화학공학소재연구정보센터
Energy & Fuels, Vol.34, No.4, 4909-4924, 2020
Numerical Investigation of Particulate Matter Processes in Gasoline Direct Injection Engines through Integrated Computational Fluid Dynamics-Chemical Kinetic Modeling
Despite improvements in thermal efficiency and fuel economy, gasoline direct injection (GDI) engines have been identified as a prominent source of ultrafine particulate matter (PM) in the atmosphere. Adverse impacts caused by PM on the environment and public health motivate the need to deepen the understanding of PM emissions from GDI engines. Hence, an integrated modeling approach is formulated to investigate PM processes in a wall-guided GDI engine by bridging the gap between computational fluid dynamics (CFD) and chemical kinetics. Serving as the gasoline surrogate, a reduced and validated toluene reference mechanism is selected. Spray, turbulence, fuel impingement, liquid film, spark ignition, combustion, and PM emissions are modeled by a complete set of CFD submodels. The dynamic multizone partitioning is introduced within the CFD framework for computational expenditure while soot modeling is addressed through the sectional method.
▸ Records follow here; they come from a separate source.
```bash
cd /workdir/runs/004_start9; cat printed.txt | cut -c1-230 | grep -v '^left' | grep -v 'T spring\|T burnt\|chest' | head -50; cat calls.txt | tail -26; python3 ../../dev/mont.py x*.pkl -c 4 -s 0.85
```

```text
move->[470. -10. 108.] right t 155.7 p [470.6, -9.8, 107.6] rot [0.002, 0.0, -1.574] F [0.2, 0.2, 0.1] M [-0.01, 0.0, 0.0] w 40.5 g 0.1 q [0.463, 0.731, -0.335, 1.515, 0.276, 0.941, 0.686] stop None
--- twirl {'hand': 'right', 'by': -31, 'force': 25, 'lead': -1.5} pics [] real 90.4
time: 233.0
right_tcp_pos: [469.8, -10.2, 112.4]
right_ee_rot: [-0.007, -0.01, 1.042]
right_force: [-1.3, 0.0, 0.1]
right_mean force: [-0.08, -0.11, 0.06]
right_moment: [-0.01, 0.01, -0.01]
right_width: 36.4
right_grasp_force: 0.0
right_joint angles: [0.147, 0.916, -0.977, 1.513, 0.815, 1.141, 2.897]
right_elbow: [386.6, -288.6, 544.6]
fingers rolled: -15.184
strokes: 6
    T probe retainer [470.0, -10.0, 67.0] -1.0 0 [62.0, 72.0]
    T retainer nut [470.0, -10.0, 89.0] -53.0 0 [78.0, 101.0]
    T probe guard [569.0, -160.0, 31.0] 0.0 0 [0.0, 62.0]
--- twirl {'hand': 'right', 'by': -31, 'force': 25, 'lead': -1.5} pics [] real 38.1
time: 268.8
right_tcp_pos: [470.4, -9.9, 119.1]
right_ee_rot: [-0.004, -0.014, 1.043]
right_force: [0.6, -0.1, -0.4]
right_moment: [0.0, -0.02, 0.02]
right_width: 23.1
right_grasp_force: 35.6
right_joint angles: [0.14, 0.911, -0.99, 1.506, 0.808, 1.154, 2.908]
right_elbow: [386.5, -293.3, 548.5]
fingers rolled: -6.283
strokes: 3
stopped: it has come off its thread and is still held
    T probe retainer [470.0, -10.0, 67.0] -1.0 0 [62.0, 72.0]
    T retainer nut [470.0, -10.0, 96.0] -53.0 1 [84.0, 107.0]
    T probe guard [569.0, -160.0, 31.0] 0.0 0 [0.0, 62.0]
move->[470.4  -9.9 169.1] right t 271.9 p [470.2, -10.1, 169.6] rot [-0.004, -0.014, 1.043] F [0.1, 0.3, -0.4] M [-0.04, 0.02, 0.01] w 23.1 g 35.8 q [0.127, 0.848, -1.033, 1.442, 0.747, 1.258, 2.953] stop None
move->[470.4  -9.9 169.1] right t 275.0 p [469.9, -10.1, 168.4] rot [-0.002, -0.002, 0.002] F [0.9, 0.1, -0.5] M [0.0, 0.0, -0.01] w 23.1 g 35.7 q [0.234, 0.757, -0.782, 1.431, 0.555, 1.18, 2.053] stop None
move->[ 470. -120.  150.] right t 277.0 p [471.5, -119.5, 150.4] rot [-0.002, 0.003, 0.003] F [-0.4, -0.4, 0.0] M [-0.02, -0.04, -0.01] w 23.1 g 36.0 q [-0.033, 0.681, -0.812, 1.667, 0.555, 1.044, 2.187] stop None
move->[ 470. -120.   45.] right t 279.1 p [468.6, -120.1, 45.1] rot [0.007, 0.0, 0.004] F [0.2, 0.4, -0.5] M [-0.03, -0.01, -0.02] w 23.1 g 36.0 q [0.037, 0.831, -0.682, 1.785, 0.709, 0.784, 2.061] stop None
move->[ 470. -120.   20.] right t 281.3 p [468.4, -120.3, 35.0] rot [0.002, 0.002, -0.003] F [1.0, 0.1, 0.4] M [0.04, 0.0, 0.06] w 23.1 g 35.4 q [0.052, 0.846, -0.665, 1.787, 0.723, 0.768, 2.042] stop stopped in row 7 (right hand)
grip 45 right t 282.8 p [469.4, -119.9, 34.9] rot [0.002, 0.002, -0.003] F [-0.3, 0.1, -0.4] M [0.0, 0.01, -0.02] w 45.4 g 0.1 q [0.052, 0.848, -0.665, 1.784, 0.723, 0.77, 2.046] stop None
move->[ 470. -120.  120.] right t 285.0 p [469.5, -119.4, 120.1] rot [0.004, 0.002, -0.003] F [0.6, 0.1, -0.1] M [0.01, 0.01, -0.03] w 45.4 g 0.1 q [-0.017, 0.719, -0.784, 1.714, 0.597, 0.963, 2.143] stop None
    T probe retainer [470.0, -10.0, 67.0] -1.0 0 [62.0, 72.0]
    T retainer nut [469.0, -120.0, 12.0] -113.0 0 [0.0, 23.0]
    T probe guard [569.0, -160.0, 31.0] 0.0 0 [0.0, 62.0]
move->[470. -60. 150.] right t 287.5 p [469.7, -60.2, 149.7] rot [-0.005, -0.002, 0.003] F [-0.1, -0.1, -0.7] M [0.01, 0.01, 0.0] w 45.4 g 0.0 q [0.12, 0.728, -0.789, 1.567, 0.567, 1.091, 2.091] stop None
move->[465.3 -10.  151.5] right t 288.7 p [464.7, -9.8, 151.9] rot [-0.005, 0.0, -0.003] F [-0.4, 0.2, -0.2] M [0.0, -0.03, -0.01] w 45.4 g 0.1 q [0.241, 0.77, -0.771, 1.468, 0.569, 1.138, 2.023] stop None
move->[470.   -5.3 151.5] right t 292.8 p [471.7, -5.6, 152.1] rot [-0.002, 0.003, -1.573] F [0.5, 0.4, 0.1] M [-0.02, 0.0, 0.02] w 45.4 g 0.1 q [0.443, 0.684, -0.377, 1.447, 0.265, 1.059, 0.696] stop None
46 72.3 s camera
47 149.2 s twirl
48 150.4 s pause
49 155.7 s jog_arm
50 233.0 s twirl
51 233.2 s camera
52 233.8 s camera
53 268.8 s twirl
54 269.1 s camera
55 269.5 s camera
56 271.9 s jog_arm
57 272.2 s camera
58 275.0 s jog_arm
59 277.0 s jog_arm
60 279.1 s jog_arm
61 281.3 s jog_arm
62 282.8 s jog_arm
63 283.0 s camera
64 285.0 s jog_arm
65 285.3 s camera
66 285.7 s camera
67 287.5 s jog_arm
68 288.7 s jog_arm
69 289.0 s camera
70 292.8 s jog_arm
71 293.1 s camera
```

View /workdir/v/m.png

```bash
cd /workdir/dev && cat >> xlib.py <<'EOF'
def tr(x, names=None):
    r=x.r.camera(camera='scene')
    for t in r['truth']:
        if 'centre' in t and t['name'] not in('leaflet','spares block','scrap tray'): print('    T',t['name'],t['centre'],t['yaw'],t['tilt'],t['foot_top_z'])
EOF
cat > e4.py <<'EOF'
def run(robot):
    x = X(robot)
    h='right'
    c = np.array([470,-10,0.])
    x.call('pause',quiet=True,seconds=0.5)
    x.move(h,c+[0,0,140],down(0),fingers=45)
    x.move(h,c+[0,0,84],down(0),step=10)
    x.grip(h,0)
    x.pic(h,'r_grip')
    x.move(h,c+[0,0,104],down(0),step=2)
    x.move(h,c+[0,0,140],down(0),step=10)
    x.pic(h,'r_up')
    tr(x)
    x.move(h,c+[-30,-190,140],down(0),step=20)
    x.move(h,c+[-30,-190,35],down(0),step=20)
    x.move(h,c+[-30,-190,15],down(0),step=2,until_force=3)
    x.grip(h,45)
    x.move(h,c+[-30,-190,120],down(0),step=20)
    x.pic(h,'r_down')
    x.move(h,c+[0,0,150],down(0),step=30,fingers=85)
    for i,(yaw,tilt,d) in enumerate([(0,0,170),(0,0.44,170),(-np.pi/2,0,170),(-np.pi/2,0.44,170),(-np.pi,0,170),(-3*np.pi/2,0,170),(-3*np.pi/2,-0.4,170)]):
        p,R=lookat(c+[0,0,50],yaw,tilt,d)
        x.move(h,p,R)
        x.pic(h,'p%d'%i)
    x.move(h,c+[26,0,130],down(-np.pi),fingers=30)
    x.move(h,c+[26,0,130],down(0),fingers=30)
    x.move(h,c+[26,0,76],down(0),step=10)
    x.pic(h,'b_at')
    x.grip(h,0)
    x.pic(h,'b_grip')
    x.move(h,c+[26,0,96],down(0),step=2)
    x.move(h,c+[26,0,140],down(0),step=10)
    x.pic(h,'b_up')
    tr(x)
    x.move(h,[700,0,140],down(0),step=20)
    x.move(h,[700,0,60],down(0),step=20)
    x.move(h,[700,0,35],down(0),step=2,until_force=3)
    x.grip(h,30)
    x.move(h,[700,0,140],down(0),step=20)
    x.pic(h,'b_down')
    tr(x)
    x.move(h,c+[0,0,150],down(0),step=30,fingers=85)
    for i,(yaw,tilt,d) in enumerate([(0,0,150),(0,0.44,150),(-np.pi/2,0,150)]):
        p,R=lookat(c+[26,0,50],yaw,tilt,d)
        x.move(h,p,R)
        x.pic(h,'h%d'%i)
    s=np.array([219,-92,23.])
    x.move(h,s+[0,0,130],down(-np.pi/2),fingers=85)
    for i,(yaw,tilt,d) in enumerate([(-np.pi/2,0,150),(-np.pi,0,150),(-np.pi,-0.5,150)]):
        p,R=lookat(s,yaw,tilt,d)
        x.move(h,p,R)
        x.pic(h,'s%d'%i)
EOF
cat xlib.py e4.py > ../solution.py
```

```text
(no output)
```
In-cylinder pressures, number density, and mass density of PM are reproduced across engine speeds of 1600-3000 rpm and loads with torques of 60-120 N m. Under a homogeneous stoichiometric mode, dominant formation mechanisms of PM are highlighted as the emergence of fuel-rich regions and the presence of residual liquid fuel droplets at the spark timing. The former is attributed to film stripping and evaporation due to spray-wall interactions while the latter stems from poor droplet vaporization from fuel injected, rebounded, splashed, and/or stripped from the liquid film. Optimized control strategies for GDI engine operations should target to minimize these sources for effective PM abatement.